17 mars 2010 15h59 · Éric Messier
Message aux intégristes: c'est bin d'valeur! par J-F Lisée. RÉSUMÉ.
Dans son avis rendu ce mardi sur les questions de voile et
de niqab, la Commission des droits de la personne du Québec a fait une
distinction essentielle :
la question du port de signes religieux dans la fonction publique n'est pas une affaire de droit mais de valeurs. (vous vous souvenez, "valeurs"?)C'est Christian Rioux qui vient de mettre un doigt sur un des bobos: "Tout est négociable, tout est respectable". Enfermés dans nos débats de juristes, on mesure le
caractère raisonnable d'un accommodement à l’aune de
l’inconfort subi par le citoyen religieux
rigoriste.
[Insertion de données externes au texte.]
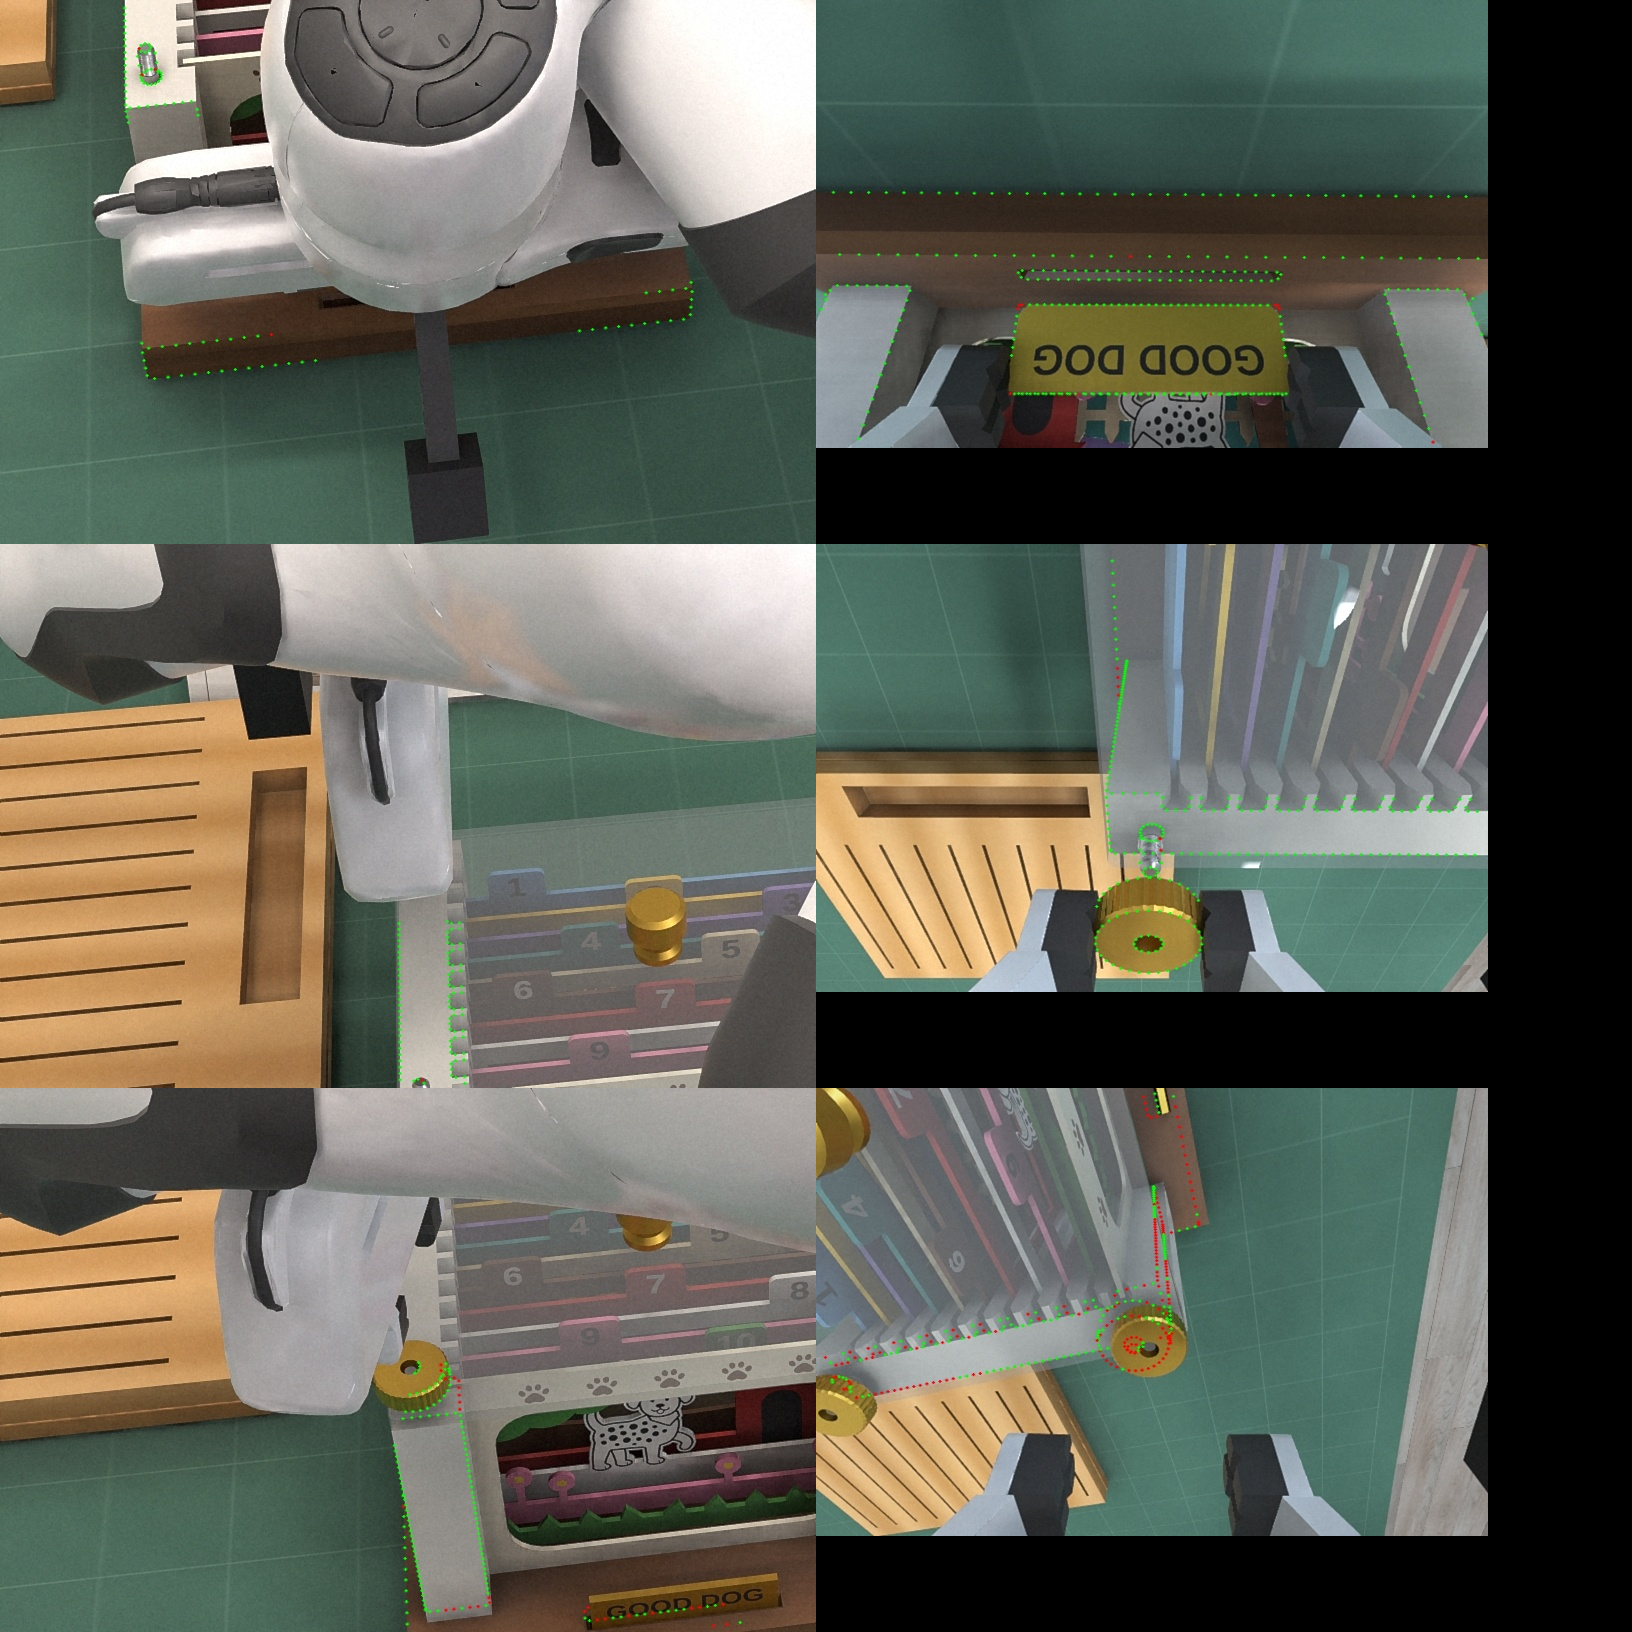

Cela donne plusieurs niveaux:
1. Un citoyen athée n’est pas suffisamment incommodé par le hidjab
porté par la fonctionnaire pour demander à être servi par un autre
employé.
2. Une citoyenne en burqa n’est pas trop incommodée par une prise de
photo rapide pour demander à être photographiée par un homme (elle
peut apporter sa propre photo, mais il faut ensuite s’assurer que c’est
bien elle sur la photo).
3. Un citoyen à la religion misogyne qui refuse de subir un examen de
conduite avec une femme est suffisamment incommodé pour demander un
employé masculin car son inconfort s’étendrait sur une période plus
longue….
Oui, on est parti pour 1 000 ans comme ça. La société québécois transmet un message très clair aux intégristes: chez nous, tout est négociable, message renforcé par le cours Éthique et culture religieuse
selon lequel il faut respecter le choix religieux de l’autre. Et c’est là où le niveau d’inconfort des Québécois
devient intenable. Exemple: on vient de passer 25 ans à
apprendre à nos jeunes à ne pas polluer, puis on leur dirait de
respecter le pollueur. Choquant ? Remplacez par égalité des sexes et
par misogynie religieuse
La liberté de
conscience intégriste peut être tolérée, mais l’intégrisme comme comportement est contraire à nos valeurs. Certains citoyens qui choisissent de vivre en marge de ces valeurs choisissent ainsi un comportement que nos règles communes n’ont
pas pour but de favoriser mais de défavoriser, par exemple en refusant un financement public à
des organismes qui ont pour but de reproduire l’intégrisme.
Caricature publiée sur le site des Sceptiques Québec (Cliquer ici pour voir agrandi)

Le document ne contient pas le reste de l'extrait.